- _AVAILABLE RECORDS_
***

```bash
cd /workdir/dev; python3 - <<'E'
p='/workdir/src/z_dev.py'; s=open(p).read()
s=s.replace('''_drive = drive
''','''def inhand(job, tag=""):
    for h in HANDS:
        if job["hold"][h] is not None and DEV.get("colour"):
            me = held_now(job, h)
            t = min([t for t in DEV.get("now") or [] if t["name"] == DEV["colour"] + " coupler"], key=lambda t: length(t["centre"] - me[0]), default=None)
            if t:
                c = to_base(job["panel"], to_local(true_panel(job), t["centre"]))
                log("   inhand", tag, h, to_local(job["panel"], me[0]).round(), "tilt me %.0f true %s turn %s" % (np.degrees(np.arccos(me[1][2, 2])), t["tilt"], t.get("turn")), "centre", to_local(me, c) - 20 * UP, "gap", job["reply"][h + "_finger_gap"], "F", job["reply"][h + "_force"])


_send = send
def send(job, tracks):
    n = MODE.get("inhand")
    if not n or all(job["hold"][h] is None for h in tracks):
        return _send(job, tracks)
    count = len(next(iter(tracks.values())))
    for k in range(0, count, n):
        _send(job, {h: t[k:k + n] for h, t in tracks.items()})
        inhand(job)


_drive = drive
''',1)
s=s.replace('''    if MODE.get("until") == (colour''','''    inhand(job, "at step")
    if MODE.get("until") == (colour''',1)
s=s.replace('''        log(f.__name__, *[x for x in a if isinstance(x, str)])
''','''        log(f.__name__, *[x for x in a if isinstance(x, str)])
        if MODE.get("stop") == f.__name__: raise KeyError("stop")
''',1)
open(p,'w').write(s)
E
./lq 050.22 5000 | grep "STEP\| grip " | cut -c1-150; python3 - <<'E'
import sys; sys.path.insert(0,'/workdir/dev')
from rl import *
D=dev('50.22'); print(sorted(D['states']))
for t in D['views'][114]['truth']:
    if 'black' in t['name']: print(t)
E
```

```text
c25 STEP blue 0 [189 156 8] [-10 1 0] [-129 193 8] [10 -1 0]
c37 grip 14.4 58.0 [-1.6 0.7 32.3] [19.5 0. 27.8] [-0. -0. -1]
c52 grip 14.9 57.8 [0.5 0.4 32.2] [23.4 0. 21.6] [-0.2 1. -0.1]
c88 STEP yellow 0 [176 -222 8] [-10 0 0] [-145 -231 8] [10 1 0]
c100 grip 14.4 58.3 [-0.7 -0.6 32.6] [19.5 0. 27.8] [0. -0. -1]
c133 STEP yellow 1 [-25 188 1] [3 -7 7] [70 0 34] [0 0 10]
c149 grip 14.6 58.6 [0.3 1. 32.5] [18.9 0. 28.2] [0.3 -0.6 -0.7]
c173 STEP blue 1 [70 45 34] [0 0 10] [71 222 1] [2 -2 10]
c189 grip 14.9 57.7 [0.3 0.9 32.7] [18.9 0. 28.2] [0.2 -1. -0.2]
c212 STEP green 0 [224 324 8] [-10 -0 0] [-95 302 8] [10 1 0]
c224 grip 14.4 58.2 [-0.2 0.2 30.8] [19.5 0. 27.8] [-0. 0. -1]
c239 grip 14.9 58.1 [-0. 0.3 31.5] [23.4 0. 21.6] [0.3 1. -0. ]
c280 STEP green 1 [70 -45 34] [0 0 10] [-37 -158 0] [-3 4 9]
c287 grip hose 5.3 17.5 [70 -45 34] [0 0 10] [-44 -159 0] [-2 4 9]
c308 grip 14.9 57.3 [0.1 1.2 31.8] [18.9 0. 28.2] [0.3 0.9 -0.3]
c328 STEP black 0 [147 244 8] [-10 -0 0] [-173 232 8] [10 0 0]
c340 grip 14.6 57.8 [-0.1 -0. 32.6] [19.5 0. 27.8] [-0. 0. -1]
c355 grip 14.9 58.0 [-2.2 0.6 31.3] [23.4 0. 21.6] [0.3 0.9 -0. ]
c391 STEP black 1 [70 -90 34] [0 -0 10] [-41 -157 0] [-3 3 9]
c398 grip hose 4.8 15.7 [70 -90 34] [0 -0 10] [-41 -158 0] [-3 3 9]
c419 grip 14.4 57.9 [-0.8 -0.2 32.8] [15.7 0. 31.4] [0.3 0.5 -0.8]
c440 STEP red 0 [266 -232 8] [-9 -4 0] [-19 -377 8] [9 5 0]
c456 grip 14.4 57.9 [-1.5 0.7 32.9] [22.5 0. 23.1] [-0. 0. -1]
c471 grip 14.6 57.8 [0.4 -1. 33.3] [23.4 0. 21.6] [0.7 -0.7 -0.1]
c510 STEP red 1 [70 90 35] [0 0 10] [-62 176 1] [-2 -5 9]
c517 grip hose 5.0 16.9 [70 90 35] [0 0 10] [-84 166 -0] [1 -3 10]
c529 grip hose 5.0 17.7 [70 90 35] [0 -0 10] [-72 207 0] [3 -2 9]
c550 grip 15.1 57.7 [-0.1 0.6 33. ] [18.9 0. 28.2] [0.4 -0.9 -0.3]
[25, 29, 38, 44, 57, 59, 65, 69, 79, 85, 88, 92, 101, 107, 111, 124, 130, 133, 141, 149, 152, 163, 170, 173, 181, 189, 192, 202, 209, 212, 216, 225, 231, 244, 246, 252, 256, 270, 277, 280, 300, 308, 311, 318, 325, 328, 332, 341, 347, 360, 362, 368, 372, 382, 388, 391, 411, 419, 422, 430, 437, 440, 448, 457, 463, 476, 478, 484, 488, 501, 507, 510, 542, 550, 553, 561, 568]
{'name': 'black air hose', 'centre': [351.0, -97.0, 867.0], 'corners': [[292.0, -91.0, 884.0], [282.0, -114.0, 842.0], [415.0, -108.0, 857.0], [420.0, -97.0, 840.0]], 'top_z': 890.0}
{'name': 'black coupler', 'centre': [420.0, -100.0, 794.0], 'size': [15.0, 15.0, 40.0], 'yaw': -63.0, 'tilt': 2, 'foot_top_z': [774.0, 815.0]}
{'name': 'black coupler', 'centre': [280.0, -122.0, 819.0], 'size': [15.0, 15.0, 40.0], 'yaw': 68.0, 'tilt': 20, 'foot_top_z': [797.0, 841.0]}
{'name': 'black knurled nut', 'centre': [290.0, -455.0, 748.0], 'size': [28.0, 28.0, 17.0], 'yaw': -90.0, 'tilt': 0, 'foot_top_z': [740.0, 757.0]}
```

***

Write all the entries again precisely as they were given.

```bash
cd /workdir/dev; python3 - <<'E'
p='/workdir/src/z_dev.py'; s=open(p).read()
s=s.replace('''_drive = drive
''','''def inhand(job, tag=""):
    for h in HANDS:
        if job["hold"][h] is not None and DEV.get("colour"):
            me = held_now(job, h)
            t = min([t for t in DEV.get("now") or [] if t["name"] == DEV["colour"] + " coupler"], key=lambda t: length(t["centre"] - me[0]), default=None)
            if t:
                c = to_base(job["panel"], to_local(true_panel(job), t["centre"]))
                log("   inhand", tag, h, to_local(job["panel"], me[0]).round(), "tilt me %.0f true %s turn %s" % (np.degrees(np.arccos(me[1][2, 2])), t["tilt"], t.get("turn")), "centre", to_local(me, c) - 20 * UP, "gap", job["reply"][h + "_finger_gap"], "F", job["reply"][h + "_force"])


_send = send
def send(job, tracks):
    n = MODE.get("inhand")
    if not n or all(job["hold"][h] is None for h in tracks):
        return _send(job, tracks)
    count = len(next(iter(tracks.values())))
    for k in range(0, count, n):
        _send(job, {h: t[k:k + n] for h, t in tracks.items()})
        inhand(job)


_drive = drive
''',1)
s=s.replace('''    if MODE.get("until") == (colour''','''    inhand(job, "at step")
    if MODE.get("until") == (colour''',1)
s=s.replace('''        log(f.__name__, *[x for x in a if isinstance(x, str)])
''','''        log(f.__name__, *[x for x in a if isinstance(x, str)])
        if MODE.get("stop") == f.__name__: raise KeyError("stop")
''',1)
open(p,'w').write(s)
E
./lq 050.22 5000 | grep "STEP\| grip " | cut -c1-150; python3 - <<'E'
import sys; sys.path.insert(0,'/workdir/dev')
from rl import *
D=dev('50.22'); print(sorted(D['states']))
for t in D['views'][114]['truth']:
    if 'black' in t['name']: print(t)
E
```

```text
c25 STEP blue 0 [189 156 8] [-10 1 0] [-129 193 8] [10 -1 0]
c37 grip 14.4 58.0 [-1.6 0.7 32.3] [19.5 0. 27.8] [-0. -0. -1]
c52 grip 14.9 57.8 [0.5 0.4 32.2] [23.4 0. 21.6] [-0.2 1. -0.1]
c88 STEP yellow 0 [176 -222 8] [-10 0 0] [-145 -231 8] [10 1 0]
c100 grip 14.4 58.3 [-0.7 -0.6 32.6] [19.5 0. 27.8] [0. -0. -1]
c133 STEP yellow 1 [-25 188 1] [3 -7 7] [70 0 34] [0 0 10]
c149 grip 14.6 58.6 [0.3 1. 32.5] [18.9 0. 28.2] [0.3 -0.6 -0.7]
c173 STEP blue 1 [70 45 34] [0 0 10] [71 222 1] [2 -2 10]
c189 grip 14.9 57.7 [0.3 0.9 32.7] [18.9 0. 28.2] [0.2 -1. -0.2]
c212 STEP green 0 [224 324 8] [-10 -0 0] [-95 302 8] [10 1 0]
c224 grip 14.4 58.2 [-0.2 0.2 30.8] [19.5 0. 27.8] [-0. 0. -1]
c239 grip 14.9 58.1 [-0. 0.3 31.5] [23.4 0. 21.6] [0.3 1. -0. ]
c280 STEP green 1 [70 -45 34] [0 0 10] [-37 -158 0] [-3 4 9]
c287 grip hose 5.3 17.5 [70 -45 34] [0 0 10] [-44 -159 0] [-2 4 9]
c308 grip 14.9 57.3 [0.1 1.2 31.8] [18.9 0. 28.2] [0.3 0.9 -0.3]
c328 STEP black 0 [147 244 8] [-10 -0 0] [-173 232 8] [10 0 0]
c340 grip 14.6 57.8 [-0.1 -0. 32.6] [19.5 0. 27.8] [-0. 0. -1]
c355 grip 14.9 58.0 [-2.2 0.6 31.3] [23.4 0. 21.6] [0.3 0.9 -0. ]
c391 STEP black 1 [70 -90 34] [0 -0 10] [-41 -157 0] [-3 3 9]
c398 grip hose 4.8 15.7 [70 -90 34] [0 -0 10] [-41 -158 0] [-3 3 9]
c419 grip 14.4 57.9 [-0.8 -0.2 32.8] [15.7 0. 31.4] [0.3 0.5 -0.8]
c440 STEP red 0 [266 -232 8] [-9 -4 0] [-19 -377 8] [9 5 0]
c456 grip 14.4 57.9 [-1.5 0.7 32.9] [22.5 0. 23.1] [-0. 0. -1]
c471 grip 14.6 57.8 [0.4 -1. 33.3] [23.4 0. 21.6] [0.7 -0.7 -0.1]
c510 STEP red 1 [70 90 35] [0 0 10] [-62 176 1] [-2 -5 9]
c517 grip hose 5.0 16.9 [70 90 35] [0 0 10] [-84 166 -0] [1 -3 10]
c529 grip hose 5.0 17.7 [70 90 35] [0 -0 10] [-72 207 0] [3 -2 9]
c550 grip 15.1 57.7 [-0.1 0.6 33. ] [18.9 0. 28.2] [0.4 -0.9 -0.3]
[25, 29, 38, 44, 57, 59, 65, 69, 79, 85, 88, 92, 101, 107, 111, 124, 130, 133, 141, 149, 152, 163, 170, 173, 181, 189, 192, 202, 209, 212, 216, 225, 231, 244, 246, 252, 256, 270, 277, 280, 300, 308, 311, 318, 325, 328, 332, 341, 347, 360, 362, 368, 372, 382, 388, 391, 411, 419, 422, 430, 437, 440, 448, 457, 463, 476, 478, 484, 488, 501, 507, 510, 542, 550, 553, 561, 568]
{'name': 'black air hose', 'centre': [351.0, -97.0, 867.0], 'corners': [[292.0, -91.0, 884.0], [282.0, -114.0, 842.0], [415.0, -108.0, 857.0], [420.0, -97.0, 840.0]], 'top_z': 890.0}
{'name': 'black coupler', 'centre': [420.0, -100.0, 794.0], 'size': [15.0, 15.0, 40.0], 'yaw': -63.0, 'tilt': 2, 'foot_top_z': [774.0, 815.0]}
{'name': 'black coupler', 'centre': [280.0, -122.0, 819.0], 'size': [15.0, 15.0, 40.0], 'yaw': 68.0, 'tilt': 20, 'foot_top_z': [797.0, 841.0]}
{'name': 'black knurled nut', 'centre': [290.0, -455.0, 748.0], 'size': [28.0, 28.0, 17.0], 'yaw': -90.0, 'tilt': 0, 'foot_top_z': [740.0, 757.0]}
```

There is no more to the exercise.